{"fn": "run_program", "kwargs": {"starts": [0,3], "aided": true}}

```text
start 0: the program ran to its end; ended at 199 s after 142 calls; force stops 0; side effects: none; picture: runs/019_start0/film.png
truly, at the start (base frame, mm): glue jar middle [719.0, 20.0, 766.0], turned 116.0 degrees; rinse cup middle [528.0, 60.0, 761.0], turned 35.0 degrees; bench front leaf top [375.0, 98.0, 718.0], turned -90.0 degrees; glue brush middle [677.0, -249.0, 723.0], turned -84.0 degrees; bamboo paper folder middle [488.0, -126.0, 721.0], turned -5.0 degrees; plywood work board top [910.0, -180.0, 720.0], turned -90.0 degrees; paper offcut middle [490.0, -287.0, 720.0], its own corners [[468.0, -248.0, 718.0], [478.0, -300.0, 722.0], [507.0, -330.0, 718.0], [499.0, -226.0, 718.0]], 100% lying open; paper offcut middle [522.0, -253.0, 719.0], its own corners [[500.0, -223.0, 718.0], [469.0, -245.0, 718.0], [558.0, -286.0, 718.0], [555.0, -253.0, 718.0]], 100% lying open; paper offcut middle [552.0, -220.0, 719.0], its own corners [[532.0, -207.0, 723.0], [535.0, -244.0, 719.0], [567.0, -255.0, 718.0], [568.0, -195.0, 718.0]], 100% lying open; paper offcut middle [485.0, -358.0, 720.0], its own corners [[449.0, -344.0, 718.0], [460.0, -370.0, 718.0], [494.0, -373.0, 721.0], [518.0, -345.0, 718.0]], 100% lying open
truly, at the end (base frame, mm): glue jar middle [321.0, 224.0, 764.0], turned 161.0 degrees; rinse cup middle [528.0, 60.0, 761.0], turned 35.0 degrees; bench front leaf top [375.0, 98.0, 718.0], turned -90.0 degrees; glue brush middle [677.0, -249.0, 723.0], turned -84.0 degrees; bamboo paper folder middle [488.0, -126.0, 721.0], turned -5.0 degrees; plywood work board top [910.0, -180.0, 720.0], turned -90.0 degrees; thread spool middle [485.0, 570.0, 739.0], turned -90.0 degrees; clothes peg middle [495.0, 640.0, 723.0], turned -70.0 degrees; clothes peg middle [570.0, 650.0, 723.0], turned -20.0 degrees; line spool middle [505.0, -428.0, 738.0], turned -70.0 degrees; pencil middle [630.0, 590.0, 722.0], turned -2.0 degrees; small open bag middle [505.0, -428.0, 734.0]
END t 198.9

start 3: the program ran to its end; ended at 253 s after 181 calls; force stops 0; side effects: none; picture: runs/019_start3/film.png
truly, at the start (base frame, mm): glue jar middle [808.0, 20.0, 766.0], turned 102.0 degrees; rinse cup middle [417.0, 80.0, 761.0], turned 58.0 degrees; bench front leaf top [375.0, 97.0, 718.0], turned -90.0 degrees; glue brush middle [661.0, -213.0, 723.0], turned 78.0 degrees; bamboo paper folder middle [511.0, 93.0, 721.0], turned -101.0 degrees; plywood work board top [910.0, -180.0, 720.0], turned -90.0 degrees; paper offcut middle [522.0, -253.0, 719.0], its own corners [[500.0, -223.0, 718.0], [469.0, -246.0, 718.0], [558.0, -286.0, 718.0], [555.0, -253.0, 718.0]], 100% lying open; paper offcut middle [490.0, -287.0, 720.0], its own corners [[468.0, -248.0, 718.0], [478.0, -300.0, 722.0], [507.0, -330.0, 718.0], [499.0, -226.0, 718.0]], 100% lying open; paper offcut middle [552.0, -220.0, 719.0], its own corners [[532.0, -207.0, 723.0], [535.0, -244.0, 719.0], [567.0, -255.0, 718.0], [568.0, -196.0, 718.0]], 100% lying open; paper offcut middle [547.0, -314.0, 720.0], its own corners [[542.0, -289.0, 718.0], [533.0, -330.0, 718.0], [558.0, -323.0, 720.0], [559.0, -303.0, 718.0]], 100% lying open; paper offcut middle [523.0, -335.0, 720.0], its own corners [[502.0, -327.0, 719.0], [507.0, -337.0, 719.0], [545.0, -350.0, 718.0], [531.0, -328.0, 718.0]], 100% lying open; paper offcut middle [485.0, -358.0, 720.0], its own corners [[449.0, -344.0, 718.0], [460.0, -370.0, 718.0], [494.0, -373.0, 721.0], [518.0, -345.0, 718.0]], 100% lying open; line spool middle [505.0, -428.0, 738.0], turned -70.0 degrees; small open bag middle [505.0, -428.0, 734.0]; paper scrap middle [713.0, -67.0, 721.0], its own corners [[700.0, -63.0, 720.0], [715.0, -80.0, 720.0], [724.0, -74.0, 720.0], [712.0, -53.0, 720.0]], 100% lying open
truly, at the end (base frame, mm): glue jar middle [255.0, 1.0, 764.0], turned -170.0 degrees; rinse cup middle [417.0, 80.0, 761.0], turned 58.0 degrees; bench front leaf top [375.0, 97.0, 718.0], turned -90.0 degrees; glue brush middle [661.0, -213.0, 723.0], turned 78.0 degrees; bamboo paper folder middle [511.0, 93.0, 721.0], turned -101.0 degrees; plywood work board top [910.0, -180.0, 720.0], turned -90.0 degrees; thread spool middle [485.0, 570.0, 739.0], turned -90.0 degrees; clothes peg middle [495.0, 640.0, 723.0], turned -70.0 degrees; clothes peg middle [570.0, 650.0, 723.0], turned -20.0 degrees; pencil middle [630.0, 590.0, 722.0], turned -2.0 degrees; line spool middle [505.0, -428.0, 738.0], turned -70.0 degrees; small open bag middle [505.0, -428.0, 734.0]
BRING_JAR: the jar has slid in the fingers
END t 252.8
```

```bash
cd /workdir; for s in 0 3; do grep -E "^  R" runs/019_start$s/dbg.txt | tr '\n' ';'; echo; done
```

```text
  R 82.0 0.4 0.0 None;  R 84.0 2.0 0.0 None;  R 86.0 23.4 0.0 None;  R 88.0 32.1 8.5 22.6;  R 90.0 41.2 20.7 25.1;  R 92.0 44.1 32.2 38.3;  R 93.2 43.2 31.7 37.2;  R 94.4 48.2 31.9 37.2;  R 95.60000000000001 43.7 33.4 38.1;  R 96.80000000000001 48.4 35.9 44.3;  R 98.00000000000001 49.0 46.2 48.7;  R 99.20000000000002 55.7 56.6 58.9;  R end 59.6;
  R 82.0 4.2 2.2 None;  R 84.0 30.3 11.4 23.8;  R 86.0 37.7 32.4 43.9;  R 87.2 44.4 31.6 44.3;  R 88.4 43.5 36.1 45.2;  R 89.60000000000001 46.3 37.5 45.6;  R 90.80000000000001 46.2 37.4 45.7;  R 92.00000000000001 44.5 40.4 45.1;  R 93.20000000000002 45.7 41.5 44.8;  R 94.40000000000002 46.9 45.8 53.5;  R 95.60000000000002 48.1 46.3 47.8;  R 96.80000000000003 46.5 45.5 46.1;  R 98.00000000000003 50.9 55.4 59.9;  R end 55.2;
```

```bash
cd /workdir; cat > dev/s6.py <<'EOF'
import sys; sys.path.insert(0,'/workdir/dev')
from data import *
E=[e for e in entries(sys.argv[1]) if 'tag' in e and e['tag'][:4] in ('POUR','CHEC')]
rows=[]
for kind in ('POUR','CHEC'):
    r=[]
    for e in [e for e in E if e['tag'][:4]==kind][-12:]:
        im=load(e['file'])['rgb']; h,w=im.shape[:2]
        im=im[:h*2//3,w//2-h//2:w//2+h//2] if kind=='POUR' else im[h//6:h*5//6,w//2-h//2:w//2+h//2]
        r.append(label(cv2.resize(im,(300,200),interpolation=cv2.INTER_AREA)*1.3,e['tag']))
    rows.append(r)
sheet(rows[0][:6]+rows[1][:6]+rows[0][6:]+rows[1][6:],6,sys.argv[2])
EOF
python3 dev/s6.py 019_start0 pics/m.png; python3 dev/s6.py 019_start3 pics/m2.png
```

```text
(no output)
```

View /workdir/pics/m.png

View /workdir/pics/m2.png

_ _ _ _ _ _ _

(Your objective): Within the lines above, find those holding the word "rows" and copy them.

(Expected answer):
rows=[]
    rows.append(r)
sheet(rows[0][:6]+rows[1][:6]+rows[0][6:]+rows[1][6:],6,sys.argv[2])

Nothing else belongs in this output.